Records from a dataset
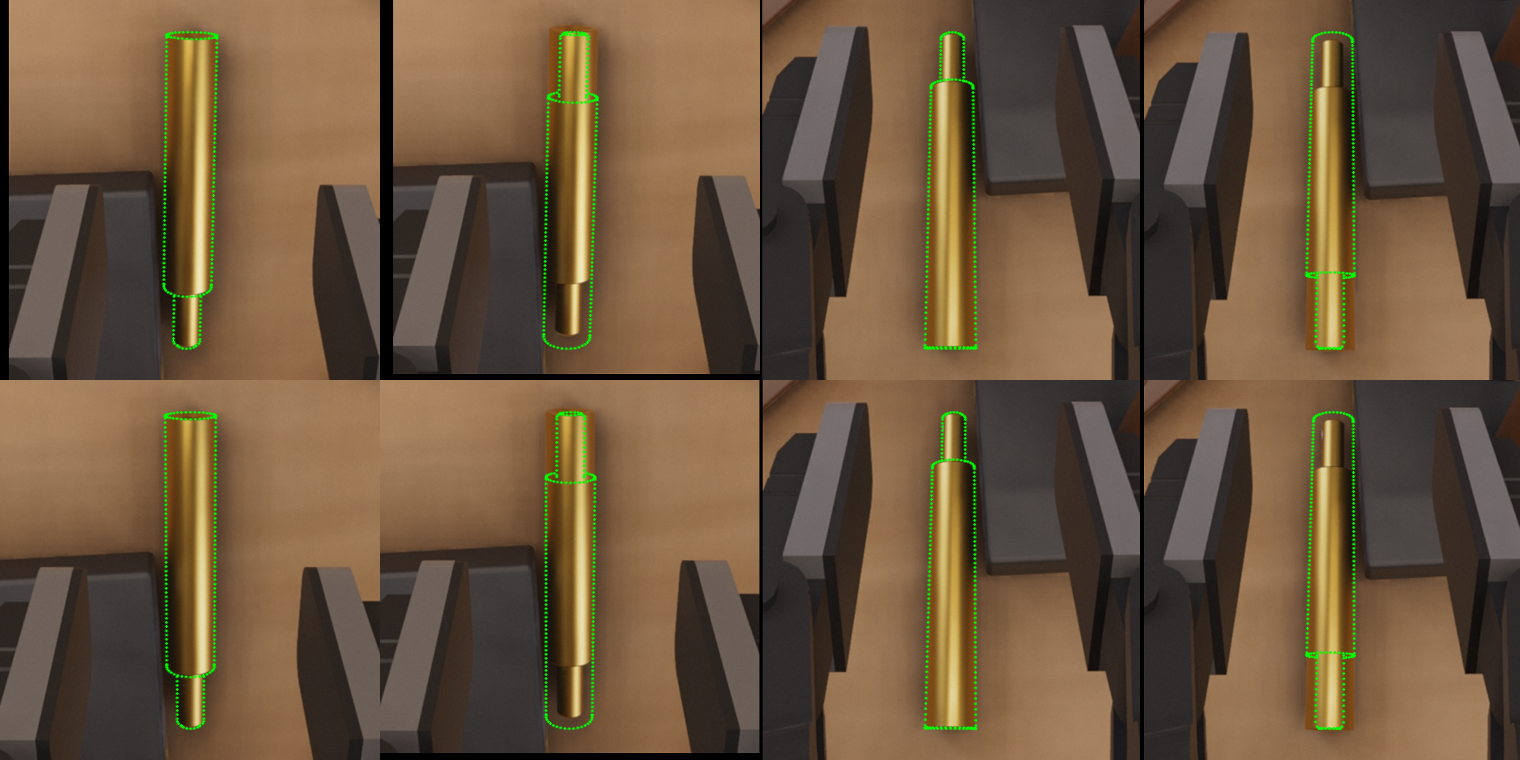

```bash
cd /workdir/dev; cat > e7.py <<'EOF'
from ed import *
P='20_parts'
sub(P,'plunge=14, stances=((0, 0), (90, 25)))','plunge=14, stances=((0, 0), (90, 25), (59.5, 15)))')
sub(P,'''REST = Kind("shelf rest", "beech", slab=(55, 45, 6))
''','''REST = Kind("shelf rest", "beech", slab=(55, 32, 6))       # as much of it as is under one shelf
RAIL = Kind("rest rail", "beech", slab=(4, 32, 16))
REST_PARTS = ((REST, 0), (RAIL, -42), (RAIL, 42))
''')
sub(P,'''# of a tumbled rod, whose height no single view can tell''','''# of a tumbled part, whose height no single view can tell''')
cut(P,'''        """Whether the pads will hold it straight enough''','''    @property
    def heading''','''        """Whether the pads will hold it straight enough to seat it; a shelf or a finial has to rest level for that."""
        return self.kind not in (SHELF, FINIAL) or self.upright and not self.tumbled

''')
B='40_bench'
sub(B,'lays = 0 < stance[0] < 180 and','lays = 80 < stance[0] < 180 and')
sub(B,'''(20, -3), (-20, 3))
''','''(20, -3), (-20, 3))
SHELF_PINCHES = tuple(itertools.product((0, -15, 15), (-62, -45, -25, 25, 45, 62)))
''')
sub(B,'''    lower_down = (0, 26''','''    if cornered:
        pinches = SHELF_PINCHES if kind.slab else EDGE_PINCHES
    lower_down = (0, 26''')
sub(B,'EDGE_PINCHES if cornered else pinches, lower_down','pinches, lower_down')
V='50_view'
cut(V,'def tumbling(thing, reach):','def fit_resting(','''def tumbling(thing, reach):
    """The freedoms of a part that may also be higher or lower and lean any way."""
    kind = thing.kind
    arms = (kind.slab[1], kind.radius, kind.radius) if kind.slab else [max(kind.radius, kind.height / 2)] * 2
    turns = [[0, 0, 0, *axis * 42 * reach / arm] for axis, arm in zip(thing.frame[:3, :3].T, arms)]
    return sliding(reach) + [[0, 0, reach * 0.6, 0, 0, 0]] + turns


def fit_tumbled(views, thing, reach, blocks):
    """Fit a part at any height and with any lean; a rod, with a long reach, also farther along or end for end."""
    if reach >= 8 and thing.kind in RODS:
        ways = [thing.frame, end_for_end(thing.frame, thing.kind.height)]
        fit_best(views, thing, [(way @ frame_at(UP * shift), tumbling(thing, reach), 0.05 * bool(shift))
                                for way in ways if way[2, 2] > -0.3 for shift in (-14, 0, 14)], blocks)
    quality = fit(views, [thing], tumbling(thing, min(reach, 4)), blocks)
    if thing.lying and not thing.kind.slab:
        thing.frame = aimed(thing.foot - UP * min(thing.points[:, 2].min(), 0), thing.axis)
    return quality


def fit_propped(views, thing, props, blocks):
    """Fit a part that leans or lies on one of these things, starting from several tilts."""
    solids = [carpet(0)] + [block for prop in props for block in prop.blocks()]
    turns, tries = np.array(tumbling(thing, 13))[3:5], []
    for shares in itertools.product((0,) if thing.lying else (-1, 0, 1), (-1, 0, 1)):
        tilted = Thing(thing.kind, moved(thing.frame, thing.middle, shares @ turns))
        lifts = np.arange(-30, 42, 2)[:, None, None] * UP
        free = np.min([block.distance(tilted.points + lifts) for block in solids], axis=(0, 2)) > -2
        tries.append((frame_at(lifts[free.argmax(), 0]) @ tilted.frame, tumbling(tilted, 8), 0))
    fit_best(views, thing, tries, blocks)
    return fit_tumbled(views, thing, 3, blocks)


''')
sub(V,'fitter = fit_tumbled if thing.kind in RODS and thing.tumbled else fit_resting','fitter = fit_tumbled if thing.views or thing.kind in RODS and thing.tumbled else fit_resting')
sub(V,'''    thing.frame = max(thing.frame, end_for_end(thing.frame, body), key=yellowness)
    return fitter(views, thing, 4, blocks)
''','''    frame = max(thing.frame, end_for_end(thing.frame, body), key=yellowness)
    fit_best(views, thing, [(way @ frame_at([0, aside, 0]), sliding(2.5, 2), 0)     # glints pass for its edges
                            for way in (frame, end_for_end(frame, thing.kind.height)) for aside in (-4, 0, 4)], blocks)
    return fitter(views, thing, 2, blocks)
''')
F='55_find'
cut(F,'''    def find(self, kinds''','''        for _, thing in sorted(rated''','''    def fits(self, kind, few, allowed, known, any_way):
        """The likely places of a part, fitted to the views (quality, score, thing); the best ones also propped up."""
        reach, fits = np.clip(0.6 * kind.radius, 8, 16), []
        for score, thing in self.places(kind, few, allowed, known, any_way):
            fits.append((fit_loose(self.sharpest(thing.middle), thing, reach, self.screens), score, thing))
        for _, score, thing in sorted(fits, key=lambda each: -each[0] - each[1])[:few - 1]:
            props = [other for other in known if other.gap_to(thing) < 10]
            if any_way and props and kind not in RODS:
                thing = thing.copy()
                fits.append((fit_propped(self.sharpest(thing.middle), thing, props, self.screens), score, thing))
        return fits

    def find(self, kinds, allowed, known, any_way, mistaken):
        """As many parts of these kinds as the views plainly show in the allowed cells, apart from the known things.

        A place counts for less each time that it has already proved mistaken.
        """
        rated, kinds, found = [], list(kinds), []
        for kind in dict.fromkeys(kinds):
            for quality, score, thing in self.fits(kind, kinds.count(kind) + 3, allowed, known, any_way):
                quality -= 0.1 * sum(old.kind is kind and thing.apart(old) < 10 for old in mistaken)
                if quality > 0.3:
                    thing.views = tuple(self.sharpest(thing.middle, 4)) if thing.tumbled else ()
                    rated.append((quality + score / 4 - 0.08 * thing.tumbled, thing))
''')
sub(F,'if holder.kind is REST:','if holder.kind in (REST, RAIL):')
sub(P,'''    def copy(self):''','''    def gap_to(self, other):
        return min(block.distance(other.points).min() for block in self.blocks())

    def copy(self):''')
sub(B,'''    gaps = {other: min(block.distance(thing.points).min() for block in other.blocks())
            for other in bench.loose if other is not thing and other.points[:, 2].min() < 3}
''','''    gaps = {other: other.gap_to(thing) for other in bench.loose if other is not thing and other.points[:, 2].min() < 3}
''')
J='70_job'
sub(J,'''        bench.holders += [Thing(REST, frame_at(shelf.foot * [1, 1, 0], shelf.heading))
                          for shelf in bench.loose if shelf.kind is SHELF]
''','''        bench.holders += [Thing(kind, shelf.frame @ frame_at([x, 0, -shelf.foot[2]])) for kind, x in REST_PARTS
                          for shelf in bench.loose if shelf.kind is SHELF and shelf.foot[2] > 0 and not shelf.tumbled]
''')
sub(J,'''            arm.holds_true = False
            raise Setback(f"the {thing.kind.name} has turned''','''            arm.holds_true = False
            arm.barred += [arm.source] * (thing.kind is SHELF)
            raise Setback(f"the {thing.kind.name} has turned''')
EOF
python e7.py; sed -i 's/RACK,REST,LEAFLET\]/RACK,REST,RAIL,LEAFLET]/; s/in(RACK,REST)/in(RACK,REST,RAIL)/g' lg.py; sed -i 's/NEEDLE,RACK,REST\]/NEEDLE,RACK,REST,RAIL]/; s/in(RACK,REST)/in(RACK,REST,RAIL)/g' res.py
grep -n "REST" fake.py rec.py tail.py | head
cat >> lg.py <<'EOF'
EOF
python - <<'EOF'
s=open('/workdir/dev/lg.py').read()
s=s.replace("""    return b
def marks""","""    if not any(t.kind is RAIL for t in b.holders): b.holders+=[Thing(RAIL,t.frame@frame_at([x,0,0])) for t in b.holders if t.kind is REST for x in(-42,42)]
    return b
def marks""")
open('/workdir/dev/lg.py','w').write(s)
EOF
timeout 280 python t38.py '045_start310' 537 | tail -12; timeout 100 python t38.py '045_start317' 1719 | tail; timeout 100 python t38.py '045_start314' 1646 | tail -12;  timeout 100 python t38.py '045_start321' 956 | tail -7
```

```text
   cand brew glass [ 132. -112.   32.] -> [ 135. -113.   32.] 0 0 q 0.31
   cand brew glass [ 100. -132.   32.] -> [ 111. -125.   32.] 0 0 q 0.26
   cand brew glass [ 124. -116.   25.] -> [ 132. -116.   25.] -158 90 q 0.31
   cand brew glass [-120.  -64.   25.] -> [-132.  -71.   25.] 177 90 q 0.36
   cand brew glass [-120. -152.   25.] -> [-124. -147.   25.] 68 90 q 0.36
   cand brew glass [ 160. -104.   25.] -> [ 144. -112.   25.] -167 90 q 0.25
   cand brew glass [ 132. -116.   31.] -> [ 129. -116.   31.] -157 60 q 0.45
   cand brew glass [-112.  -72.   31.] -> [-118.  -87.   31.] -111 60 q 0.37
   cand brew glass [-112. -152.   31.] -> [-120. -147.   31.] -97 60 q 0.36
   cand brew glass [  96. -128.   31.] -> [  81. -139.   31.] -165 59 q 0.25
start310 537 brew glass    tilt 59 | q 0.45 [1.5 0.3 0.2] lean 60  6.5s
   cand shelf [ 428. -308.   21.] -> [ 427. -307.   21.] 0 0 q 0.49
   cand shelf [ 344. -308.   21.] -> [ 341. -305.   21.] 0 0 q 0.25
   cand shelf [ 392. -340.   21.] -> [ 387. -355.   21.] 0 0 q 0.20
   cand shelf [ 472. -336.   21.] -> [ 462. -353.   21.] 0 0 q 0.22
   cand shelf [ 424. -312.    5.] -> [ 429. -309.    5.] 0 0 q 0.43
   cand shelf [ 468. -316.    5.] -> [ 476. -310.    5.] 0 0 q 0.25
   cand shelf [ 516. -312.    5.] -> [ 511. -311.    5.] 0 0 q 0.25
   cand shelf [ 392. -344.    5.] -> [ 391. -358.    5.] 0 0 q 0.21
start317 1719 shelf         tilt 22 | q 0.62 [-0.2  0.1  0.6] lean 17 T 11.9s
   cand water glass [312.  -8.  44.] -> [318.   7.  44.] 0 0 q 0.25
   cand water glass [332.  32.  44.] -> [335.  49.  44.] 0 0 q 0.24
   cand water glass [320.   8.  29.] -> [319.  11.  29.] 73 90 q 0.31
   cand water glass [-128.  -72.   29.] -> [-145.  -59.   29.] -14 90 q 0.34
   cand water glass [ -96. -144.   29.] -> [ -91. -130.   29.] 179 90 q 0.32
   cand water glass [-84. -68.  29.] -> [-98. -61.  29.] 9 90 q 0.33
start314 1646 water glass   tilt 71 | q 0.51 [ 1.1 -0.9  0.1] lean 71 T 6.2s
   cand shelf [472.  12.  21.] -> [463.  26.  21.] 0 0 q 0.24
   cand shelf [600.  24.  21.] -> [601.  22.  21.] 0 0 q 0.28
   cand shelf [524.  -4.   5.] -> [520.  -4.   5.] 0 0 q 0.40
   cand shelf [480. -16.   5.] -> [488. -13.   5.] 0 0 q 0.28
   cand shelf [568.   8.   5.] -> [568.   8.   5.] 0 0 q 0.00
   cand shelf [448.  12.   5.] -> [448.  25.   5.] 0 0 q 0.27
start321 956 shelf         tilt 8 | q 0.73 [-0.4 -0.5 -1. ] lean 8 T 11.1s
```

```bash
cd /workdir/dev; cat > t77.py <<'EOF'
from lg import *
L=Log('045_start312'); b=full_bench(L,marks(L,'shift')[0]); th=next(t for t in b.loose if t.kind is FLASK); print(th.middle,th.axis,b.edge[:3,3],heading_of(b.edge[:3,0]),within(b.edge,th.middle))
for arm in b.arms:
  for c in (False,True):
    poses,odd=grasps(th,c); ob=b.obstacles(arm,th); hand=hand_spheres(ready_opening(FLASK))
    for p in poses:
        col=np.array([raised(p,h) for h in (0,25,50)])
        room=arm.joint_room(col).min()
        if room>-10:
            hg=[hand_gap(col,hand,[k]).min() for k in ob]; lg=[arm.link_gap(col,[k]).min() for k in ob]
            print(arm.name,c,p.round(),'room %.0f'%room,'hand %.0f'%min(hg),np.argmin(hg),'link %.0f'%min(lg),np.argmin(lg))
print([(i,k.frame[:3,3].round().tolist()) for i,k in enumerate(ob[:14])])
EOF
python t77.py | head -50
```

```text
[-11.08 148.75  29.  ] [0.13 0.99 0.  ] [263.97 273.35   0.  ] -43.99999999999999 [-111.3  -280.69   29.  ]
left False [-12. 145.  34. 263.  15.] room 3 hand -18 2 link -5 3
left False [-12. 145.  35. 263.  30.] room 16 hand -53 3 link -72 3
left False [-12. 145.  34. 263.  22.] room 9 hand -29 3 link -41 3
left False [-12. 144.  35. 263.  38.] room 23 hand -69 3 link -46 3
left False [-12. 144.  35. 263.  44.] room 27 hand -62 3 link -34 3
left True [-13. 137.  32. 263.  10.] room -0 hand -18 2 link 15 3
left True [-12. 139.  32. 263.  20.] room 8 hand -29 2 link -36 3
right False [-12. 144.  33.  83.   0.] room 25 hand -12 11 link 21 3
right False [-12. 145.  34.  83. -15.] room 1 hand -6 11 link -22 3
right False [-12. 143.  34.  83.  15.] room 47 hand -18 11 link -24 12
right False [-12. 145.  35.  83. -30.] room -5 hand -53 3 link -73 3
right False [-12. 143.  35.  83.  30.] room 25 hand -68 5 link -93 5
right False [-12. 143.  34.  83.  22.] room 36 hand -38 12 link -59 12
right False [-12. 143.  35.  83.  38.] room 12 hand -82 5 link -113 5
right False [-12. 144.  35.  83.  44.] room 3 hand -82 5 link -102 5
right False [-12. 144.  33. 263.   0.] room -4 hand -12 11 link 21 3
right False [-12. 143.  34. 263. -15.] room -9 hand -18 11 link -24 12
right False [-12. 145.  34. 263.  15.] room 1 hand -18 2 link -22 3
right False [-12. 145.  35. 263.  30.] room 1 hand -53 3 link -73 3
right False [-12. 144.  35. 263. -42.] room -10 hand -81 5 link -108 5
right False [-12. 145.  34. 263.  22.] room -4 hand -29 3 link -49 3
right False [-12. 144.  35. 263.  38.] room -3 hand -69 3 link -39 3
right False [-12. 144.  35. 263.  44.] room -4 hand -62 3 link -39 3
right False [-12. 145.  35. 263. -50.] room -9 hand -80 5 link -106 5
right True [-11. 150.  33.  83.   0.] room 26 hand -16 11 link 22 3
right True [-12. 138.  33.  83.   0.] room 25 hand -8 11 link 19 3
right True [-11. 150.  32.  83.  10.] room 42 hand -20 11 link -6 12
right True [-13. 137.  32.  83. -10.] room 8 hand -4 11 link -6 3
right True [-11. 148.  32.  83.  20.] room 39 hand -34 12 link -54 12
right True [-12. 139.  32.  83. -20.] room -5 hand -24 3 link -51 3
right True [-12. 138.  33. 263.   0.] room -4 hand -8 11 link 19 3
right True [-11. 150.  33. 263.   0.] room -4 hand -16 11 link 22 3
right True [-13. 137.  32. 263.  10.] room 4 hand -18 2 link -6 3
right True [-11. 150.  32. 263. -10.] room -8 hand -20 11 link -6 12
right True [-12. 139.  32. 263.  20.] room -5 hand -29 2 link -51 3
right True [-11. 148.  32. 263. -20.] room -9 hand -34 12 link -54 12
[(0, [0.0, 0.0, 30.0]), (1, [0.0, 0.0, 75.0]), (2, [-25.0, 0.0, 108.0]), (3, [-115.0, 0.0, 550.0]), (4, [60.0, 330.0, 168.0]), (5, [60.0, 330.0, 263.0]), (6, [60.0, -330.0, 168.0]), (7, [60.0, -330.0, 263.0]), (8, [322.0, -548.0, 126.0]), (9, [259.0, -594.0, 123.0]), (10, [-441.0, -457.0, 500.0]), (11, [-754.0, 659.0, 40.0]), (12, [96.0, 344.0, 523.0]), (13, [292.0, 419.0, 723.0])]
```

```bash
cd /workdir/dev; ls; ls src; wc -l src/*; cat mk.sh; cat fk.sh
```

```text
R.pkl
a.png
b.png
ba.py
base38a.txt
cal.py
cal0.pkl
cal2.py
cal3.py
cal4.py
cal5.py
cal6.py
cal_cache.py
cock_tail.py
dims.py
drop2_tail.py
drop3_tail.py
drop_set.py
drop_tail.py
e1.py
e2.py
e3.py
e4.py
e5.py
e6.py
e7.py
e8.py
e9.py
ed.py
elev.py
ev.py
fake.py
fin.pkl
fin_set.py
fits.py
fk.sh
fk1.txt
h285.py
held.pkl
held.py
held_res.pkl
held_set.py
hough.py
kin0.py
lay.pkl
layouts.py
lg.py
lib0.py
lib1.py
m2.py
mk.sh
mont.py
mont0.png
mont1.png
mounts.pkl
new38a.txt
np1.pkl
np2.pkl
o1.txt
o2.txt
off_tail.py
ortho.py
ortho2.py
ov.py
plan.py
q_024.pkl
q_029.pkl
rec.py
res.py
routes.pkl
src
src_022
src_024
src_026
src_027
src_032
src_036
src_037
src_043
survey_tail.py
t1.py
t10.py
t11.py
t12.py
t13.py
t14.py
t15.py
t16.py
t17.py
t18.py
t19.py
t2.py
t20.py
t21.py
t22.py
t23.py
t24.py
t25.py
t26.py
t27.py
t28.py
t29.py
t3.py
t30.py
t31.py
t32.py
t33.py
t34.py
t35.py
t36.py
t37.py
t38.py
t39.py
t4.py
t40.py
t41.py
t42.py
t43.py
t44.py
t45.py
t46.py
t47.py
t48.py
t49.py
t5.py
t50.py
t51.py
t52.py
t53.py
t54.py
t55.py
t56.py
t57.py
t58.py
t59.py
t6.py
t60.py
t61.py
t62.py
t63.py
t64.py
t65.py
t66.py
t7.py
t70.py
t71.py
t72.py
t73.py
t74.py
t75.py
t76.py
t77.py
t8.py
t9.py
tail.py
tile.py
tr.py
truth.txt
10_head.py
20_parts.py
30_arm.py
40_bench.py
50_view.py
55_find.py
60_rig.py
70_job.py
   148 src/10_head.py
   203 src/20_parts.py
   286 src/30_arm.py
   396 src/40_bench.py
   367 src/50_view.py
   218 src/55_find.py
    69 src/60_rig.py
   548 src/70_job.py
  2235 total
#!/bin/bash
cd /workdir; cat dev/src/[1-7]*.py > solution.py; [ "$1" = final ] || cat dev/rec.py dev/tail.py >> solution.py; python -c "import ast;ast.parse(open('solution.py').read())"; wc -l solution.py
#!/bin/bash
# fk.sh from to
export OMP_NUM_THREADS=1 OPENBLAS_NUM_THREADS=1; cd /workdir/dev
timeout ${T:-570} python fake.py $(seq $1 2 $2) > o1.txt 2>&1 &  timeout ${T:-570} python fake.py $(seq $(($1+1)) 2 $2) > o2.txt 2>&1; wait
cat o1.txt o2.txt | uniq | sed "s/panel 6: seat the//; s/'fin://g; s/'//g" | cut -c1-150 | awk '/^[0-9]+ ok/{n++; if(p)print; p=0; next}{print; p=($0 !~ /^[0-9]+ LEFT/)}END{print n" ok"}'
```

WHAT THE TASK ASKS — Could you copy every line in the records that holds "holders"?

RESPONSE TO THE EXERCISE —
sub(J,'''        bench.holders += [Thing(REST, frame_at(shelf.foot * [1, 1, 0], shelf.heading))
''','''        bench.holders += [Thing(kind, shelf.frame @ frame_at([x, 0, -shelf.foot[2]])) for kind, x in REST_PARTS
def marks""","""    if not any(t.kind is RAIL for t in b.holders): b.holders+=[Thing(RAIL,t.frame@frame_at([x,0,0])) for t in b.holders if t.kind is REST for x in(-42,42)]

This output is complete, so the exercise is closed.